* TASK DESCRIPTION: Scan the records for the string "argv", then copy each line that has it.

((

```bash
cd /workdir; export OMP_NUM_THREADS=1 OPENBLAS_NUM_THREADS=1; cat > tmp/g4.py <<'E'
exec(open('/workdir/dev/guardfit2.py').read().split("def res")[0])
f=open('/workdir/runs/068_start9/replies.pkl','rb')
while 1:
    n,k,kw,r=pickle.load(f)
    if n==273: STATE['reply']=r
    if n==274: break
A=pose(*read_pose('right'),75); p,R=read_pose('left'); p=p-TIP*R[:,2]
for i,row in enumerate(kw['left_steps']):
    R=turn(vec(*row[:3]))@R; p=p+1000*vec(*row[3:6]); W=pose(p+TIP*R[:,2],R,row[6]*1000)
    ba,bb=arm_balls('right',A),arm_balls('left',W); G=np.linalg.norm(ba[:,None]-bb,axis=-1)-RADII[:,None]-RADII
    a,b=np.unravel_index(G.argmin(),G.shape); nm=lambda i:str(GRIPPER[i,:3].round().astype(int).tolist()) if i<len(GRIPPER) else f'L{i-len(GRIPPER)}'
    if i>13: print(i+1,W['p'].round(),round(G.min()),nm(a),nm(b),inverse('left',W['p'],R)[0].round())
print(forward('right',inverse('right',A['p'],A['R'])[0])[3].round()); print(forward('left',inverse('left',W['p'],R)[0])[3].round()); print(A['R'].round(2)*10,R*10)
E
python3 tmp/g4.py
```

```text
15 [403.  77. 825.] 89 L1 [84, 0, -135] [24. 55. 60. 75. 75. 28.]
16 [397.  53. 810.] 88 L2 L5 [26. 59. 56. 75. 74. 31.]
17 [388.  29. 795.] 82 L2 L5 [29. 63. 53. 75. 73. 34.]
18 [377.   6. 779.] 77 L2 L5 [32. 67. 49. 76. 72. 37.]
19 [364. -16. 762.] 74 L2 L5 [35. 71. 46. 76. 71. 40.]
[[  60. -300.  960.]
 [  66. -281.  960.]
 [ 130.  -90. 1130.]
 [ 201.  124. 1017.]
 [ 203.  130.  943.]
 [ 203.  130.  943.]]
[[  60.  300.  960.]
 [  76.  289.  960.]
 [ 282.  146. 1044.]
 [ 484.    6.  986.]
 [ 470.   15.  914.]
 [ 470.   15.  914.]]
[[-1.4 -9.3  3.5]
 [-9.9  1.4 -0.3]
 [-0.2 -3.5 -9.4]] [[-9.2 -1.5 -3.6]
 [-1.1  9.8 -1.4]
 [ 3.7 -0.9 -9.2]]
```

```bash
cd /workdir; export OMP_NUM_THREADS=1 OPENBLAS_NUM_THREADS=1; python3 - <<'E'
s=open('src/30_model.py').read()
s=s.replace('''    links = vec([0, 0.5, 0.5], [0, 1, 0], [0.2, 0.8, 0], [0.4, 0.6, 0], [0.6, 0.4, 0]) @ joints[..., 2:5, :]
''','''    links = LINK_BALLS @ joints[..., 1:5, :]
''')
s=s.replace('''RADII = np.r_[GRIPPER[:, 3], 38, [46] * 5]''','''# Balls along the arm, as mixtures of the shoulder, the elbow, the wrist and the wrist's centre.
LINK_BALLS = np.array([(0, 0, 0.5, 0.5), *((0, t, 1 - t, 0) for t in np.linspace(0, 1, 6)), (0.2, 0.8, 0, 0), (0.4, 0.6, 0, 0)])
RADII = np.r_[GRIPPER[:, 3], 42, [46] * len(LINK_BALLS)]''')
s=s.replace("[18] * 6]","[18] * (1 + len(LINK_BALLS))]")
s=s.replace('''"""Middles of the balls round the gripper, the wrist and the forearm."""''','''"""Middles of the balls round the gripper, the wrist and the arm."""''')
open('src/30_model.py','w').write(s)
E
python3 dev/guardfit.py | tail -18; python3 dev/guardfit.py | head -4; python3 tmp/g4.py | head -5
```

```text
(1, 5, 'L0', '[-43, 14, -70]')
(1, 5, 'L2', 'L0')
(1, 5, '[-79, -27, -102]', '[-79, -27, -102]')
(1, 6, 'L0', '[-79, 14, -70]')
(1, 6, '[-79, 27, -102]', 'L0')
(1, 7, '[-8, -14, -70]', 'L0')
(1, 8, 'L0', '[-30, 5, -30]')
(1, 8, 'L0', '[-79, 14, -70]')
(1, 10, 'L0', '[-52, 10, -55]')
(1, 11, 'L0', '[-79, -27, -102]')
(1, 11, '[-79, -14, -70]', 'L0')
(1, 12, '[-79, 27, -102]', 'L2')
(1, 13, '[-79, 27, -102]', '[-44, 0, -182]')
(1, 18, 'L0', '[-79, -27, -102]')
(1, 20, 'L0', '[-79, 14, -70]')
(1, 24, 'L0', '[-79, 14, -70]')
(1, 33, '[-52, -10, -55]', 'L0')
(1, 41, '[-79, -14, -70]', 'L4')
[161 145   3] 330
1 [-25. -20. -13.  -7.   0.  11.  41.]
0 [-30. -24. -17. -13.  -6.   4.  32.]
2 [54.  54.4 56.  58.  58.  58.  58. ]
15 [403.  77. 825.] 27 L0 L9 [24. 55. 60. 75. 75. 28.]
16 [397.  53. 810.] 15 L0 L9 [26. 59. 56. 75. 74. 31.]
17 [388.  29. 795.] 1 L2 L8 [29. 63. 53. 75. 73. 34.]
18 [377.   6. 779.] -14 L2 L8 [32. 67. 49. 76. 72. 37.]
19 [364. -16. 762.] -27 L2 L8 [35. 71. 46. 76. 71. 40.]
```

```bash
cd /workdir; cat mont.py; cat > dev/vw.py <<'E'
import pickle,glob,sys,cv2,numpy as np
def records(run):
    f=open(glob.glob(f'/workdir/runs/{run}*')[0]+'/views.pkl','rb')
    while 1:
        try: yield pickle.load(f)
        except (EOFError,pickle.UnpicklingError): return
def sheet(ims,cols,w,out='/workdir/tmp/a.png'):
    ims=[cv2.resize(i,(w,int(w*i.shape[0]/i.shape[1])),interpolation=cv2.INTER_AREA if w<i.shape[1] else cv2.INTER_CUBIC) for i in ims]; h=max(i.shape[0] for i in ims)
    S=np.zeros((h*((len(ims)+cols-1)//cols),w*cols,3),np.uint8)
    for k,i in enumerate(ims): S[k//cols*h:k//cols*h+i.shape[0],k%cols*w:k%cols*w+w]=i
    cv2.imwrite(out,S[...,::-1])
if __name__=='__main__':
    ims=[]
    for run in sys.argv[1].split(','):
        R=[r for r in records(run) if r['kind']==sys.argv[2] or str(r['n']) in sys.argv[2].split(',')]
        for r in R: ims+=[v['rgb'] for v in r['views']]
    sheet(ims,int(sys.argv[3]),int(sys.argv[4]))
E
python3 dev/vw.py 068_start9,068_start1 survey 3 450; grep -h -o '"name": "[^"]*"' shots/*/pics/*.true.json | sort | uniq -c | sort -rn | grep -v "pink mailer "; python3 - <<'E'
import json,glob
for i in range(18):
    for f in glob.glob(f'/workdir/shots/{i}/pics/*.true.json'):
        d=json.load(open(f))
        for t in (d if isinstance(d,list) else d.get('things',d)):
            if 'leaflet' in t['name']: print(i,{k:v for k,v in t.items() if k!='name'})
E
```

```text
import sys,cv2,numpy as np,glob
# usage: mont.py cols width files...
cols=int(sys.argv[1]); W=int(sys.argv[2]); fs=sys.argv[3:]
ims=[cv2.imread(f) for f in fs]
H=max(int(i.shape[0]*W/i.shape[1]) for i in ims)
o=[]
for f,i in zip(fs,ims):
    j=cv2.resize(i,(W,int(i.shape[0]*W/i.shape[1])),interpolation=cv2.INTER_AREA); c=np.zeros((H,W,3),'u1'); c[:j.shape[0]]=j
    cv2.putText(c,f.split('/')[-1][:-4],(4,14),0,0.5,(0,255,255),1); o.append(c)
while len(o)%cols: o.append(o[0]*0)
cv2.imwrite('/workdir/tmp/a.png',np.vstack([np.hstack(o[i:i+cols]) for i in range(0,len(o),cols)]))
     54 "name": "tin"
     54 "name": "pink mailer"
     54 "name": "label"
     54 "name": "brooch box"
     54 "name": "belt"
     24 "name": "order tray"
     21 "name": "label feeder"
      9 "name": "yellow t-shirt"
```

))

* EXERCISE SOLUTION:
    for run in sys.argv[1].split(','):
        R=[r for r in records(run) if r['kind']==sys.argv[2] or str(r['n']) in sys.argv[2].split(',')]
    sheet(ims,int(sys.argv[3]),int(sys.argv[4]))
cols=int(sys.argv[1]); W=int(sys.argv[2]); fs=sys.argv[3:]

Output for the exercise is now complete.